By Harry Forbes
Playwright Jacob Perkins’ compact 75-minute drama takes a familiar theatrical premise—a support group—and quietly reshapes it into something more observational than overtly dramatic. Structured as a series of meetings in a women’s sobriety circle and told in a non-linear sequence, the play unfolds less as a conventional narrative than as an accumulation of moments. In a program note, Perkins acknowledges his own history with sobriety, a disclosure that seems to inform the work’s careful, empathetic tone.
The setting is spare: a mostly bare stage, folding chairs arranged for the meeting, and a table set aside for the group’s modest refreshments. The play begins almost tentatively, as Rayne (Keilly McQuail), a prospective newcomer, hovers at the threshold while Jane (April Mathis) prepares the room. Their brief exchange about donuts and cupcakes establishes the play’s naturalistic rhythms—casual, lightly humorous, and attentive to the small talk that often fills the edges of more serious conversations.

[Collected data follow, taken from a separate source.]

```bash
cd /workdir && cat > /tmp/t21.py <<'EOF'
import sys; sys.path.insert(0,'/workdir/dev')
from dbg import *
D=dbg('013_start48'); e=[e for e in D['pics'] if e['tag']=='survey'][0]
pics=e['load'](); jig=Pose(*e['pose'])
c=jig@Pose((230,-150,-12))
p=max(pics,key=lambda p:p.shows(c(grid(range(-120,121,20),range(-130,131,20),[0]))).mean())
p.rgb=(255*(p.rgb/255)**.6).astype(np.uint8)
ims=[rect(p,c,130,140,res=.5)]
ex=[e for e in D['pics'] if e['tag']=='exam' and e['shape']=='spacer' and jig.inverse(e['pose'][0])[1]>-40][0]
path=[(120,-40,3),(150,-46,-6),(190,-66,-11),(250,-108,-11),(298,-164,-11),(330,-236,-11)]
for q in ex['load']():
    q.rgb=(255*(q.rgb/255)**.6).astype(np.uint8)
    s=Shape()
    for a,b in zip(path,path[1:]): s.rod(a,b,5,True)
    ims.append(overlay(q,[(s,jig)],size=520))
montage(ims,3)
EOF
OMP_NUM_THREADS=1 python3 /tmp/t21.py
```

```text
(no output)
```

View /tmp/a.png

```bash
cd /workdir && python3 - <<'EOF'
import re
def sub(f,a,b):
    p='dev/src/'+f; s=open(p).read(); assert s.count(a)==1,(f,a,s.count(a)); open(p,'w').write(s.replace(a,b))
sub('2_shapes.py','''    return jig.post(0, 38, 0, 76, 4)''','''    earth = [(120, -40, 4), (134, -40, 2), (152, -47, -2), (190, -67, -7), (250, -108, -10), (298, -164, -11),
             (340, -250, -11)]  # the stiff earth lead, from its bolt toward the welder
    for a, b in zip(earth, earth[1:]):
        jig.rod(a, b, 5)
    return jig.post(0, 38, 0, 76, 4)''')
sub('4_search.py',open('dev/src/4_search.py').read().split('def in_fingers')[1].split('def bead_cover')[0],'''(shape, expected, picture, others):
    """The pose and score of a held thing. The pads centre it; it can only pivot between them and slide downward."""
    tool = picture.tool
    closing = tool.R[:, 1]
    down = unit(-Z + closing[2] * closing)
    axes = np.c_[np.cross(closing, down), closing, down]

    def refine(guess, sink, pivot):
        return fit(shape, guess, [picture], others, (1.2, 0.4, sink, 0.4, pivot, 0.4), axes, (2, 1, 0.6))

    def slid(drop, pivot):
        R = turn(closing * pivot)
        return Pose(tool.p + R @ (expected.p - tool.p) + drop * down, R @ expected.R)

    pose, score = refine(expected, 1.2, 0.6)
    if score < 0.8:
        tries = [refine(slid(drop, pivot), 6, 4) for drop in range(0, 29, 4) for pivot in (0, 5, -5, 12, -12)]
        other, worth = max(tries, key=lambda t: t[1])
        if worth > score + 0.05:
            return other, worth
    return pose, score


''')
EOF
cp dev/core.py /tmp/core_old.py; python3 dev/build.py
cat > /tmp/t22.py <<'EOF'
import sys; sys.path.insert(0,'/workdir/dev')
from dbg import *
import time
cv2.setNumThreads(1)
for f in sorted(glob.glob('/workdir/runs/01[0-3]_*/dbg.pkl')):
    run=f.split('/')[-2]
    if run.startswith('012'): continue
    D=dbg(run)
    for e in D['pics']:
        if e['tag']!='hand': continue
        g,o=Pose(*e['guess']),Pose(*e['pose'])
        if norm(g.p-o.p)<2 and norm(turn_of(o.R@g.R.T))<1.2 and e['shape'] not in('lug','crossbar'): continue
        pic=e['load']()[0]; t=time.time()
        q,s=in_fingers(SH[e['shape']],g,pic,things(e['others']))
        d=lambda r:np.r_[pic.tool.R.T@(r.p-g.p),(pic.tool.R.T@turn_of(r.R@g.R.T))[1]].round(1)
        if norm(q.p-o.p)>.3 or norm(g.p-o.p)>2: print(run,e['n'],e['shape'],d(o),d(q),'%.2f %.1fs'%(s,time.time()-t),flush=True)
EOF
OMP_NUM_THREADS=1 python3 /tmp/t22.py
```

Rayne soon retreats, apparently losing her nerve, leaving the regulars to gather: Joan (Elizabeth Marvel); Jolly (Kathleen Chalfont), an elderly sponsorship coordinator; Janet (Mallory Portnoy); and Joane (Maria Elena Ramirez). Nearly everyone bears a name beginning with “J”—a detail that initially feels like a wry joke but also subtly blurs distinctions among the characters, an effect the play itself occasionally acknowledges.
The meetings yield glimpses of the women’s inner lives rather than full confessions. Janet describes a dream in which a driver urges her to shed excess baggage—literal and emotional—including, improbably, a man tucked into her duffel bag. Joane discusses difficulties with her son, while Joan voices lingering doubts about her progress. Yet some stories remain conspicuously untold. Jane, who seems the picture of composure as she organizes the room, is revealed in solitary moments to be carrying burdens she has not shared with the group.
If the play withholds the kind of dramatic escalation audiences might expect from this premise—recent ensemble dramas like Liberation build more overtly toward confrontation—that restraint appears to be the point. Perkins is less interested in climaxes than in the subtle ways people circle their truths. His writing observes these women with notable compassion, and the performances are so unforced that the scenes often feel overheard rather than staged.
The production, directed with understated assurance by Les Waters, leans fully into that quiet realism. Humor surfaces naturally, often in passing remarks that momentarily lighten the room before the conversation settles again into something more reflective.
The design supports the play’s unadorned approach. The scenic elements evoke the plain functionality of a meeting space, while Yuki Link’s flat fluorescent lighting captures the slightly institutional atmosphere familiar to anyone who has spent time in such rooms. The work was commissioned and developed by Clubbed Thumb, whose mission to produce “funny, strange and provocative new plays by living American writers” finds a thoughtful, if deliberately modest, example here.